The mask mandate is “procedurally invalid” because the U.S. Centers for Disease Control and Prevention (CDC), before it imposed it, did not give notice or allow public comments as mandated by law, the Health Freedom Defense Fund wrote in the 77-page filing, lodged Aug. 1 with the U.S. Court of Appeals for the 11th Circuit.

The mandate is also arbitrary and capricious, because the CDC “ignored its own data on the known harms of long-term mask-wearing, and failed to heed its own rule for promulgating interstate regulations,” the group added.

It urged the appeals court not to grant a motion by the government to overturn a lower court ruling.

U.S. District Judge Kathryn Kimball Mizelle, a Trump appointee, ruled in April that the CDC violated the law by not giving notice or allowing public comments before imposing the mandate in February 2021.

While the agency cited the public health emergency over the COVID-19 pandemic, the pandemic had been ongoing for nearly a year and COVID-19 cases were decreasing at the time, undercutting the justification, Mizelle said.

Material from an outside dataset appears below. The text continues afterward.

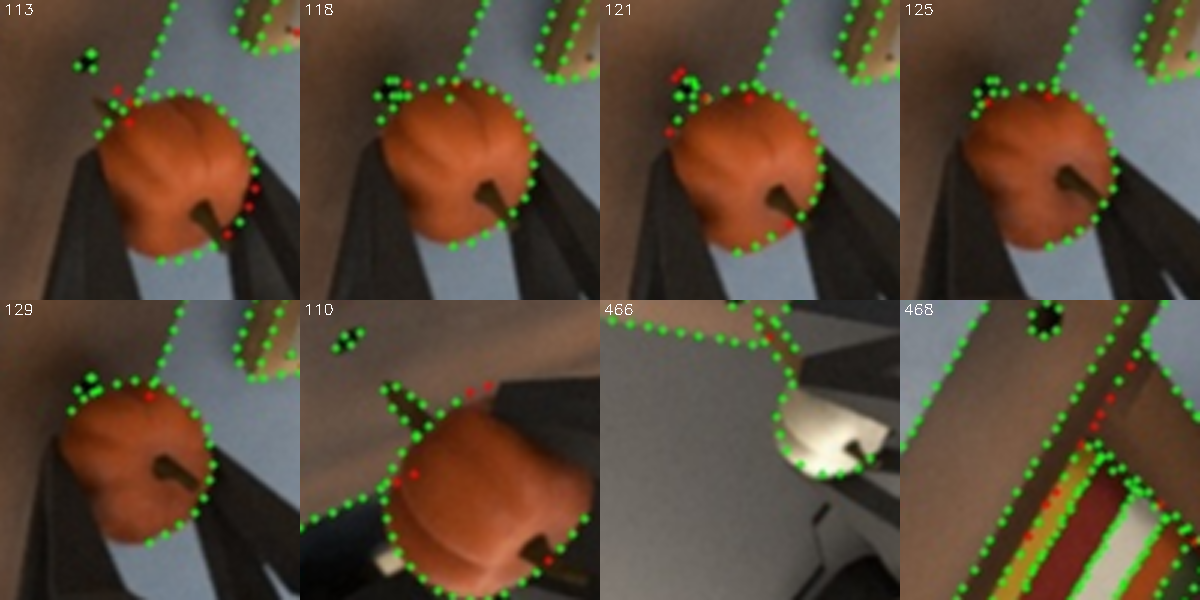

She also found that the mandate exceeded the CDC’s statutory authority, dismissing claims that the Public Health Services Act of 1944 gave it the power to regulate travelers.

The law states in section a: “The Surgeon General with the approval of the [health] Secretary is authorized to make and enforce such regulations as in his judgment are necessary to prevent the introduction, transmission, or spread of communicable diseases from foreign countries into the States or possessions, or from one State or possession into any other State or possession. For purposes of carrying out and enforcing such regulations, the Surgeon General may provide for such inspection, fumigation, disinfection, sanitation, pest extermination destruction of animals or articles found to be so infected or contaminated as to be sources of dangerous infection to human beings, and other measures, as in his judgment may be necessary.”

Government’s Brief

Two days after the ruling, the Biden administration officially announced its intention to appeal, based on a fresh CDC determination that a mask mandate on planes and other modes of federally-regulated transportation was necessary to protect public health.
The government’s actual brief was filed in May.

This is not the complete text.